Luke’s border woes came in January 2010 when travelling to England to appear at a wrestling fan convention. What was to be a three day trip ended up as an immigration nightmare that resulted in his passport being red flagged. The convention promoter had failed to secure the applicable permits to allow Luke to enter the country legally. The result, even after years crossing international borders around the globe was a ten year ban from returning to the U.K.
3. Tony Condello
The travel ban that changed wrestling history occurred in 1972 at the Pembina border crossing which separates Manitoba from North Dakota. Tony Condello, who had been wrestling and refereeing for twelve years up to that time, had aspirations to succeed the American Wrestling Association’s agent for Winnipeg, Al Tomko. Condello had spoken to Verne Gagne’s right hand man, Wally Karbo about his plans and a meeting was set for Condello to meet with Karbo and Gagne at the television tapings scheduled for Minneapolis.
However, word got out about Condello’s plan and Tomko, in a counter-measure called ahead to the U.S. border to caution them to refuse entry to Condello, warning that he was affiliated with mafia interests in Montreal. Condello was turned back, but determined to make his meeting attempted a second land crossing and had considered trying to catch a flight, only to be met with closed doors at each turn.
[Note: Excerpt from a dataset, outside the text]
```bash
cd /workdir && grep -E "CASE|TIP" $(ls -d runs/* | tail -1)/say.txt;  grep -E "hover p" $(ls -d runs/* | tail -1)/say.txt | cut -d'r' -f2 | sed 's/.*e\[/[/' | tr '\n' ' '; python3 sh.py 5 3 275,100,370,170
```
Tomko’s counter-measures had worked. Condello would be unable to get anywhere near Gagne after the setback. Instead, Condello opened his own school and trained his first class which included a youngster named Roderick Toombs, who would go on to a Hall of Fame career as Roddy Piper. Condello opened his own promotion in 1973 and continues to promote today even after 43 years, staying in business long after both rivals and providing a launch pad for the careers of dozens of notables including Edge, Chris Jericho, Lance Storm, Rhyno and more.
2. Michael Elgin
Michael Elgin’s ascent in the wrestling business was one that mirrors the image that many young wrestlers hope for their own careers. He started out on the independent scene and through dogged determination attracted the attention of a top U.S. circuit and rose to capture the company’s top championship. Elgin got his first opportunity with Ring of Honor in 2007 and five years later defeated Kevin Owens (then Steen) to win the company’s heavyweight title.
Though his work with Ring of Honor was above board and he was legally entitled to wrestle in the United States and had, in fact, immigrated to live in the U.S. with his American-born wife, what should have been a routine business trip in September 2014 took an unexpected turn. Elgin was refused entry to the United States because it was determined that his work visa had expired. The situation exploded on social media with an outpouring of fan support and within a matter of weeks, the situation was remedied and Elgin was reunited with his wife.
1. Chris Hero
While WWE NXT’s Kassius Ohno’s career was not derailed by his run in with an international border protection agency, Chris Hero tops the list as his setback with the Australian border has secured international television visibility. Hero was headed to Australia to wrestle in December 2008 without the applicable visa when he was apprehended by customs officials. They identified that Hero, who was trying to enter the country on a tourist visa was inadmissible.
The incident captured international attention as at the time of the incident, the customs office was participating in a television taping for the series Border Security: Australia’s Front Line. The internationally syndicated program has since played multiple times in North America, serving as the most visible warning to professional wrestlers of the risks of international travel without securing the appropriate permissions.